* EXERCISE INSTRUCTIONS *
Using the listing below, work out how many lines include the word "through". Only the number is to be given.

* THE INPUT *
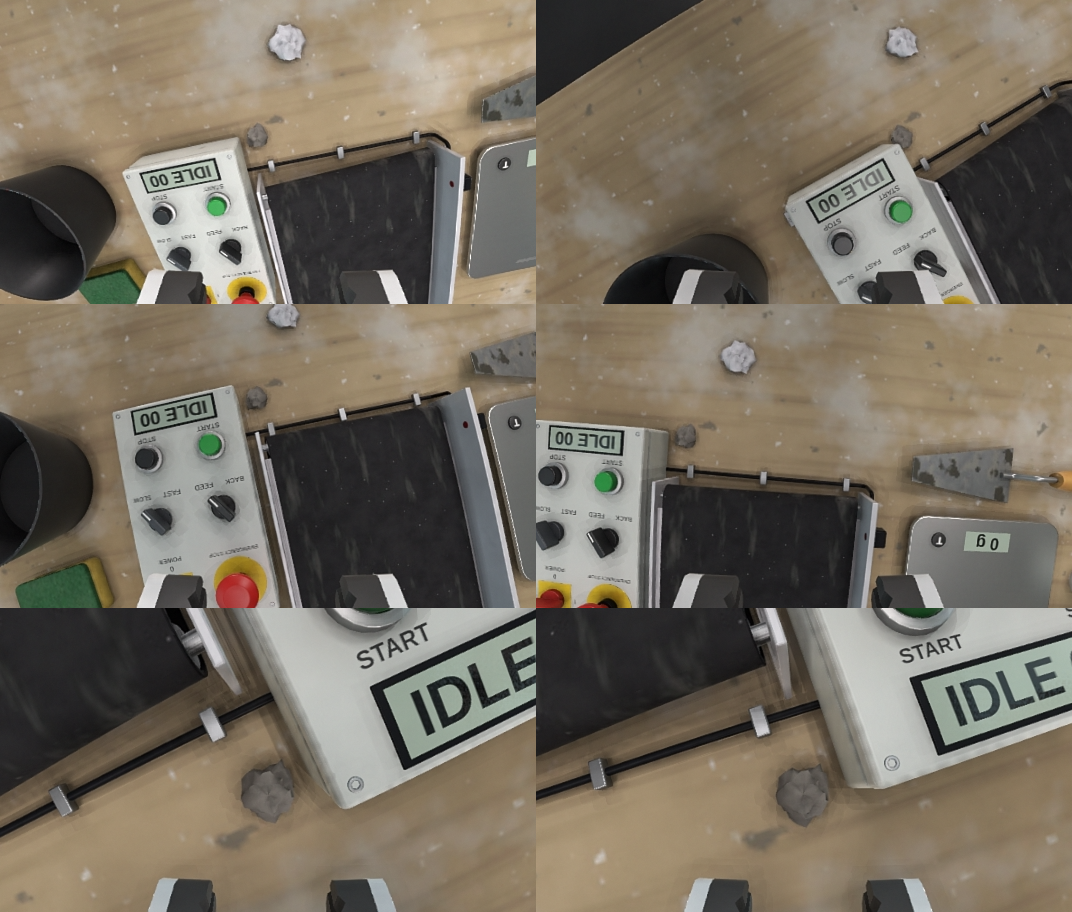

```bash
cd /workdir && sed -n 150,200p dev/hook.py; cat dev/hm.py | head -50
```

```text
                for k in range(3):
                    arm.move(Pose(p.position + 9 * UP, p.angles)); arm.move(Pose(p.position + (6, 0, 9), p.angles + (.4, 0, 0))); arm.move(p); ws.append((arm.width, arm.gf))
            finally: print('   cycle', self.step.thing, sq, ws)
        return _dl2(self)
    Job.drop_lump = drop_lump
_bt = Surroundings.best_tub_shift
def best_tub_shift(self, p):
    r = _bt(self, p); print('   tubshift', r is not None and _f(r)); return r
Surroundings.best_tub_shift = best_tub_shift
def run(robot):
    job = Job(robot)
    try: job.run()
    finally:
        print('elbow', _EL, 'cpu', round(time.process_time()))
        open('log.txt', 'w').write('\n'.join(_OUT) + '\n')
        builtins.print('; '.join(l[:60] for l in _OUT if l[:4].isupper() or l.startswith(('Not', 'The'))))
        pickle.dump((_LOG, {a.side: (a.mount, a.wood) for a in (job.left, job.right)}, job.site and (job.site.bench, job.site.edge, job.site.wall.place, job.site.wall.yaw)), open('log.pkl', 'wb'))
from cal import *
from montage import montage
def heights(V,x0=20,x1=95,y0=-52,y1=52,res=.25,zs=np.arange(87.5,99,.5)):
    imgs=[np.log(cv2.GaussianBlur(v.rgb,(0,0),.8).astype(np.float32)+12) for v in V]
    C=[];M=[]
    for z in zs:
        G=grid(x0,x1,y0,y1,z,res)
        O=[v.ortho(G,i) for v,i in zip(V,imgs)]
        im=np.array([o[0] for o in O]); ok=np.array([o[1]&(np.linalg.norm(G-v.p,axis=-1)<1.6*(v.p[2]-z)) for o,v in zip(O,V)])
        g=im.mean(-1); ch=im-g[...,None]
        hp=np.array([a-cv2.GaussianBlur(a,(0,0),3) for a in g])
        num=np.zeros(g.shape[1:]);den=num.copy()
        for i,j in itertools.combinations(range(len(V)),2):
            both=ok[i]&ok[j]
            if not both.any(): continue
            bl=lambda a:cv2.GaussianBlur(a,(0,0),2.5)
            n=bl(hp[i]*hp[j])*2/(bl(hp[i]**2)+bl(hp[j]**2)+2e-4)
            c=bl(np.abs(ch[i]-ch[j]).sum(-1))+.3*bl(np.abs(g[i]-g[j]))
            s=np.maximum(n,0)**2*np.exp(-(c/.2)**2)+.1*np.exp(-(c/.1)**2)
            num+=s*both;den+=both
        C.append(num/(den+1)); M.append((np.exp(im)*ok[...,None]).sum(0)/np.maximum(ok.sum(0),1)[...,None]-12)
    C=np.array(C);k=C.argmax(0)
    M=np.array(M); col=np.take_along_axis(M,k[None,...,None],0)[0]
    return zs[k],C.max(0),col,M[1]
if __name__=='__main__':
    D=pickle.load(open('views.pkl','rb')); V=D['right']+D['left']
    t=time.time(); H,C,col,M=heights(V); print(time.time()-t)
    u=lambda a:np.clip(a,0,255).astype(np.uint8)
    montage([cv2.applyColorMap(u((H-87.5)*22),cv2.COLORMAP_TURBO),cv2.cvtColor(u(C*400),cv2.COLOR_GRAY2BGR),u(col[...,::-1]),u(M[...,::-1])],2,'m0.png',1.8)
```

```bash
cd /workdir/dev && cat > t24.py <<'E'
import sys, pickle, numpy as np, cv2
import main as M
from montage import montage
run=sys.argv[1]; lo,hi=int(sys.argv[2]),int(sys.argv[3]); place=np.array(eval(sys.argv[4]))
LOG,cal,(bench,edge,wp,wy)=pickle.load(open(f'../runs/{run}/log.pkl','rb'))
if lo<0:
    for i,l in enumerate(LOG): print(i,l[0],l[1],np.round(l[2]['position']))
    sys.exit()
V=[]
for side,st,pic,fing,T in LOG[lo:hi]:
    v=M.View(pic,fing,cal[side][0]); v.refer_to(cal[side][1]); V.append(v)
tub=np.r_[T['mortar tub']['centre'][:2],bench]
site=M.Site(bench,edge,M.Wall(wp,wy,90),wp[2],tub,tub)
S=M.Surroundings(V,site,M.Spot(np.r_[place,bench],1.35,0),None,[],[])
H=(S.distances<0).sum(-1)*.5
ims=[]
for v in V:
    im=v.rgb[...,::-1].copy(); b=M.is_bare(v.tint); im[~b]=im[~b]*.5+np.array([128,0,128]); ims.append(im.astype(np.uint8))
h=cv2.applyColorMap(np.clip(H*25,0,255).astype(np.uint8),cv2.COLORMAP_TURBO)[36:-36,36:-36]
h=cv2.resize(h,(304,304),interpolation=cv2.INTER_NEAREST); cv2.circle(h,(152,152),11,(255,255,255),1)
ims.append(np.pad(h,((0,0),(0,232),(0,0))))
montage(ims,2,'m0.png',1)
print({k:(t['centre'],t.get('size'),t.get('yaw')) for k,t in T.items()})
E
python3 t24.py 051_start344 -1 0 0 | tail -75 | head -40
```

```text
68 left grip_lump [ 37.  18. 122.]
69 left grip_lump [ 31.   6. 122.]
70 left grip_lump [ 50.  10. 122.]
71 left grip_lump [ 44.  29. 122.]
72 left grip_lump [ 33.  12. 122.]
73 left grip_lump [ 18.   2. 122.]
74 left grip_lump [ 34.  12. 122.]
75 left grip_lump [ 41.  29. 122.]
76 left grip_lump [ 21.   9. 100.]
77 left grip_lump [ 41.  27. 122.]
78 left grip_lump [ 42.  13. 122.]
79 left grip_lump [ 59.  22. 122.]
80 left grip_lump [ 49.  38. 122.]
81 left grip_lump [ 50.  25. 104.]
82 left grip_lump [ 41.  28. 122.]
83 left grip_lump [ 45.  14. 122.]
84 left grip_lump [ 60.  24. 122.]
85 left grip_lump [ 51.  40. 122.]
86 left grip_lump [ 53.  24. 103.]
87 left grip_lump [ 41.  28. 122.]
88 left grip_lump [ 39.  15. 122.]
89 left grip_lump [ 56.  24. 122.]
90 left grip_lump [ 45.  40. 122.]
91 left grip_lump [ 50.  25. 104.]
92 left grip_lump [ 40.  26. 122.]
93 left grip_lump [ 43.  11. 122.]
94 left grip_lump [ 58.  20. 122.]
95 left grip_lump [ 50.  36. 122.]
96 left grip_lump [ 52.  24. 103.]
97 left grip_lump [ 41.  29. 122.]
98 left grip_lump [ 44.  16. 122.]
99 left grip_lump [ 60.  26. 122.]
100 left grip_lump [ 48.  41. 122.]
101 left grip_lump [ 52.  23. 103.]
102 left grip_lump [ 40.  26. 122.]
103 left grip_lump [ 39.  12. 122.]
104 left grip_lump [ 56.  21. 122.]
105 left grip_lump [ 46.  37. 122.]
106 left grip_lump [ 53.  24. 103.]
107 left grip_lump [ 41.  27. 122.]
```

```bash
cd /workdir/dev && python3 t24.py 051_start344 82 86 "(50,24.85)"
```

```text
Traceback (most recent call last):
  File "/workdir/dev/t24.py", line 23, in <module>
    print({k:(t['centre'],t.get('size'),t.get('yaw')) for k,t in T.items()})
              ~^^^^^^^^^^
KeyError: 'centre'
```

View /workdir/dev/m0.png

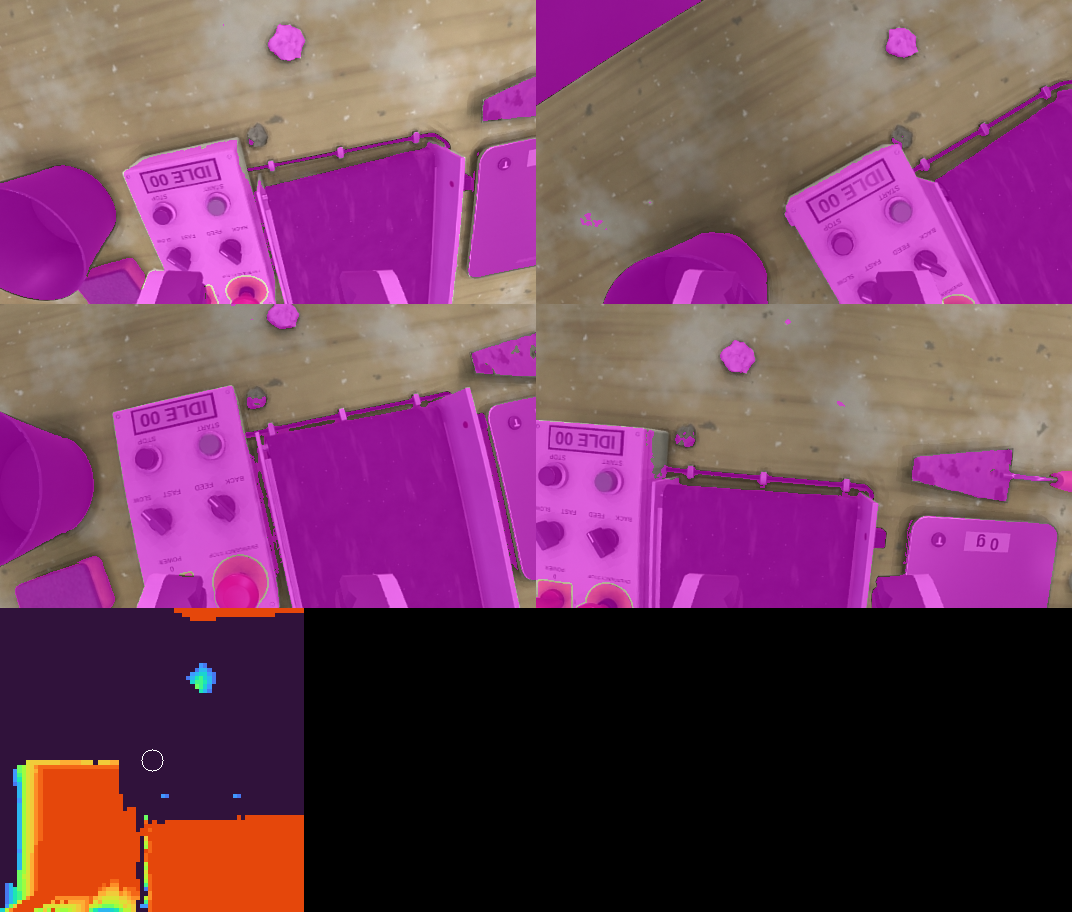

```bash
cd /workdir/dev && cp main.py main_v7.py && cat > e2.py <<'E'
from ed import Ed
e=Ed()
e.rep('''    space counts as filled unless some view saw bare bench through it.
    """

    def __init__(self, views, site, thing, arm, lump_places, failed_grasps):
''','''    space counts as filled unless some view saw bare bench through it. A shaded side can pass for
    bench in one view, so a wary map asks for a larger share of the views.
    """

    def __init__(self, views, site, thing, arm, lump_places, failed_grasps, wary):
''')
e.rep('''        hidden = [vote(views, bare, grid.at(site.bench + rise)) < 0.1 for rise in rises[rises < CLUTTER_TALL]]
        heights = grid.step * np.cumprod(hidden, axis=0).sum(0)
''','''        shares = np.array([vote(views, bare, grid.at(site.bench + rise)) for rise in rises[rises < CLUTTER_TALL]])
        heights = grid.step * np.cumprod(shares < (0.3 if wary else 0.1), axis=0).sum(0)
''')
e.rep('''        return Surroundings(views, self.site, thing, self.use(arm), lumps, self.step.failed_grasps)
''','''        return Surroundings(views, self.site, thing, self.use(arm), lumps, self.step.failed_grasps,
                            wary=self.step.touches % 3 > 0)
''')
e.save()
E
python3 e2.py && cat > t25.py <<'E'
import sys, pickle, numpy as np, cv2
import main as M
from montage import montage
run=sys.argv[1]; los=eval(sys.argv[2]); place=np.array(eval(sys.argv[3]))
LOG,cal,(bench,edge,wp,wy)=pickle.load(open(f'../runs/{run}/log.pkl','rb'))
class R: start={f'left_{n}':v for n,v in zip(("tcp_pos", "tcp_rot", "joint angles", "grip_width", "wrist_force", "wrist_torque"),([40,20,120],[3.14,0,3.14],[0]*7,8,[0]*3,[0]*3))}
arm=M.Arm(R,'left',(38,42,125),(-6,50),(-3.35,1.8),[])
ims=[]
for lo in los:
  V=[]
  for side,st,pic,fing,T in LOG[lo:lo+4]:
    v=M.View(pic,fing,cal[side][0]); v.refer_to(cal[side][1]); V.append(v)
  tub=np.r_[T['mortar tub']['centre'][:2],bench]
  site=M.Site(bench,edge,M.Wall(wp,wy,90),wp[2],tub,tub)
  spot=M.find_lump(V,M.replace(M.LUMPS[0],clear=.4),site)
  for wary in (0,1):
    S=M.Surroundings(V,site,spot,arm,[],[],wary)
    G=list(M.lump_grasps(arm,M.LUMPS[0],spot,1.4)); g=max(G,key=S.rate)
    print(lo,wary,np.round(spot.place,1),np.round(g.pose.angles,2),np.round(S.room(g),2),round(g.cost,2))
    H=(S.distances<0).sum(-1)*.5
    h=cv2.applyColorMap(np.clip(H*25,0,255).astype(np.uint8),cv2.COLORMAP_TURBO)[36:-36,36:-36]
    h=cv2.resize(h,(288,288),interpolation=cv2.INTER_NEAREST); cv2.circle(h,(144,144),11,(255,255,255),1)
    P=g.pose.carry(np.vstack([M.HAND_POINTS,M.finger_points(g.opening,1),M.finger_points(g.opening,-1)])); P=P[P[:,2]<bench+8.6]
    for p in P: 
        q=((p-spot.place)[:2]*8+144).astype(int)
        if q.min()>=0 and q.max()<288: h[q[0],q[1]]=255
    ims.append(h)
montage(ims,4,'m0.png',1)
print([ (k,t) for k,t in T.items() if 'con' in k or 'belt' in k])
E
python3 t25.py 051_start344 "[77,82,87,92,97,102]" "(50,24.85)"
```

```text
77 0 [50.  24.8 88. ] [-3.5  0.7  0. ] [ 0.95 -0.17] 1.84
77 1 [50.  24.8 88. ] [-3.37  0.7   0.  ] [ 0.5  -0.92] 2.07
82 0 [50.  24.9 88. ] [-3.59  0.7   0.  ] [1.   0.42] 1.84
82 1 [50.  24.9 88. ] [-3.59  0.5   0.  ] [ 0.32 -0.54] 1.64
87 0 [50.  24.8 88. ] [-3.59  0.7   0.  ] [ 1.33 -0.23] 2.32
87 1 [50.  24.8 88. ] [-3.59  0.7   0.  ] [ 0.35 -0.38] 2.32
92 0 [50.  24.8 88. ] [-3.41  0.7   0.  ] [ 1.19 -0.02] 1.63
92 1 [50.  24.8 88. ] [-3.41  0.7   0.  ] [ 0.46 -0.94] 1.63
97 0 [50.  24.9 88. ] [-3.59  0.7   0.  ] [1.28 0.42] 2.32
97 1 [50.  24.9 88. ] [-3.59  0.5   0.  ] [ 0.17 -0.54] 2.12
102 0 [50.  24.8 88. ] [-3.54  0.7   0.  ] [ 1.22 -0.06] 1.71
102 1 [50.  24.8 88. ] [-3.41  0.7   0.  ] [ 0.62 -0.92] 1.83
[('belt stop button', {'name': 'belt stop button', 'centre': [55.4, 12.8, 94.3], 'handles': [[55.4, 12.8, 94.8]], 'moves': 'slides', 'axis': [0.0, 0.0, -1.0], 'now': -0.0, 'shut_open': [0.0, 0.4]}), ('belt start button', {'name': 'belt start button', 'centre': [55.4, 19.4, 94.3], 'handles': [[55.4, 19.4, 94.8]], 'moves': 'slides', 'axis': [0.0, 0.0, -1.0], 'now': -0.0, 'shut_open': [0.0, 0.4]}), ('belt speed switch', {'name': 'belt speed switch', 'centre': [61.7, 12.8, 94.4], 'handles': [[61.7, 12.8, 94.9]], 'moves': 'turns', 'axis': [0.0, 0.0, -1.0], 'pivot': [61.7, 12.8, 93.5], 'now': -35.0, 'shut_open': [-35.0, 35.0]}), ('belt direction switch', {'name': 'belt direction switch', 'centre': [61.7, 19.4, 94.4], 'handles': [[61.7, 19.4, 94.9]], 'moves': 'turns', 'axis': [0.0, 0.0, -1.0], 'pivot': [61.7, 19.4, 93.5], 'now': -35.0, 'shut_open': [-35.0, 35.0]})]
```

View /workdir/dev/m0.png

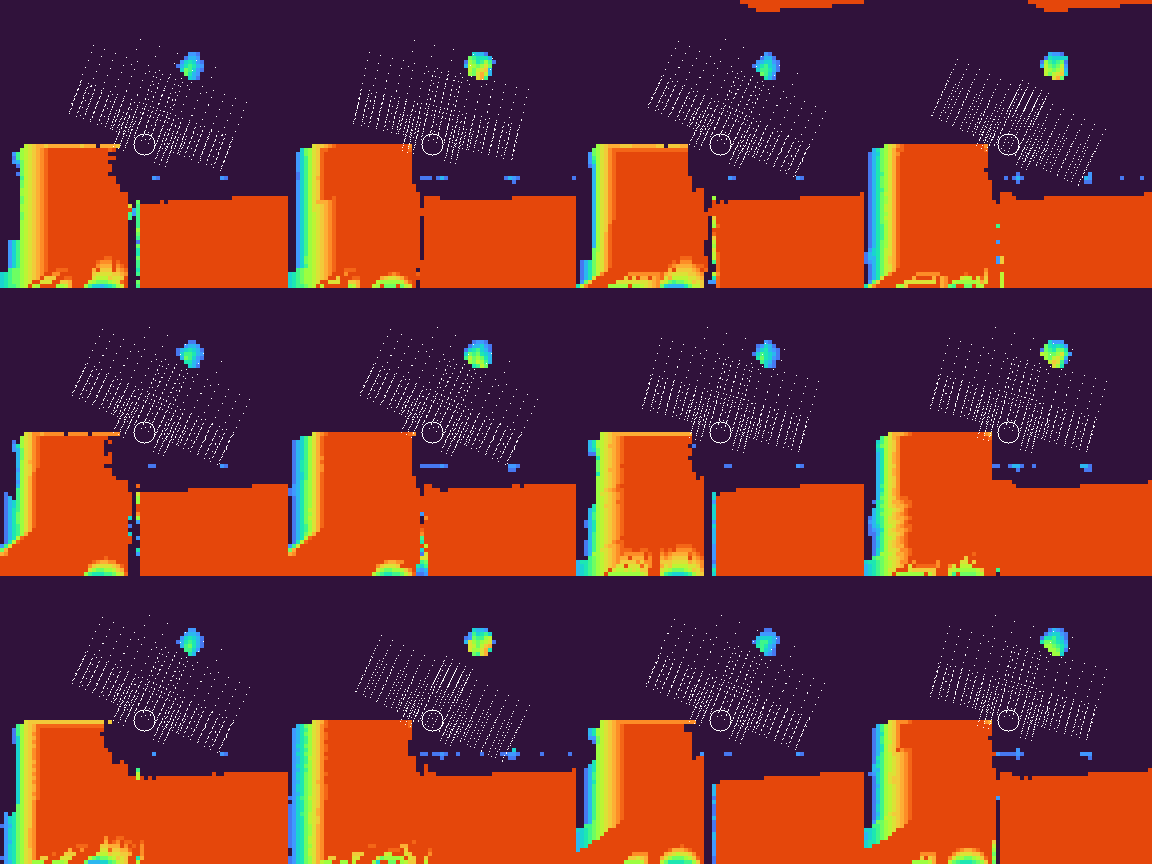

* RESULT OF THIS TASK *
2